Either way, y must always be current value of x.
If you make the above logic changes to your code, it should work.
In the last loop, your n=0 is execute before x != 0 is check, so it'll always return n = 0. This should work.
if(x == 0) {
break;
} else if (x > y ) {
...
} else {
...
}
You also need to reset your y variable when you come to the end of a sequence.
If you just want a list of increasing numbers, then your "if" condition is only testing that x is equal to one more than y.
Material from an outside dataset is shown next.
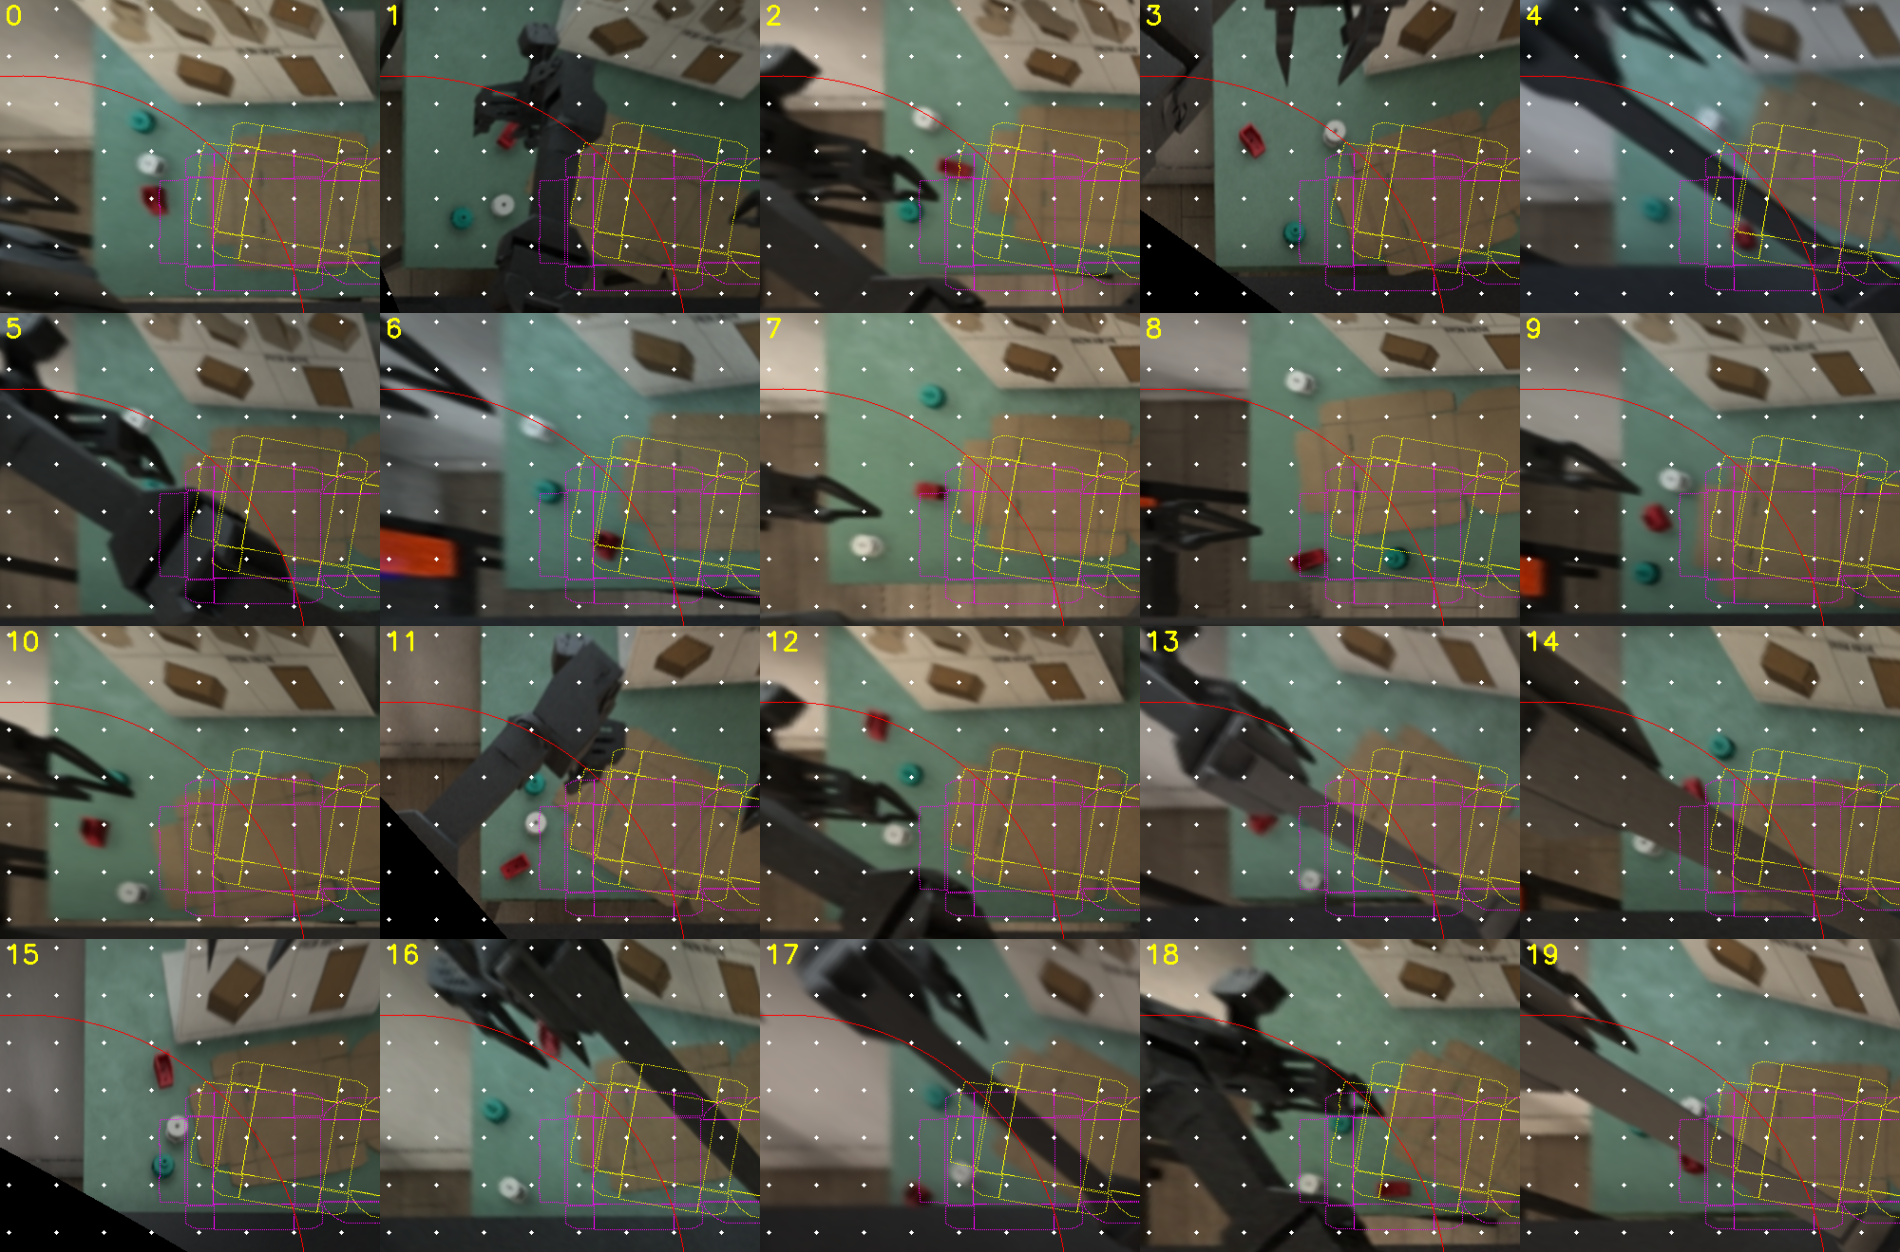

Change the condition to:
if (x > y) {
and you should have more luck.
You always return 0, because the last number that you read and process is 0 and, of course, never make x == (y + 1) comes true, so the last statement that its always executed before exiting the loop its n=0
Hope helps!
this is wrong logically:
if (x == (y + 1)) // <<<<< i think for some reason this if statement if never happening
{
Should be
if(x >= (y+1))
{
I think that there are more than one problem, the first and most important that you might have not understood the problem correctly. By the common definition of longest increasing subsequence, the result to that input would not be 6 but rather 8.
The problem is much more complex than the simple loop you are trying to implement and it is usually tackled with Dynamic Programming techniques.
On your particular code, you are trying to count in the if the length of the sequence for which each element is exactly the successor of the last read element. But if the next element is not in the sequence you reset the length to 0 (else { n = 0; }), which is what is giving your result. You should be keeping a max value that never gets reset back to 0, something like adding in the if block: max = std::max( max, n ); (or in pure C: max = (n > max? n : max );. Then the result will be that max value.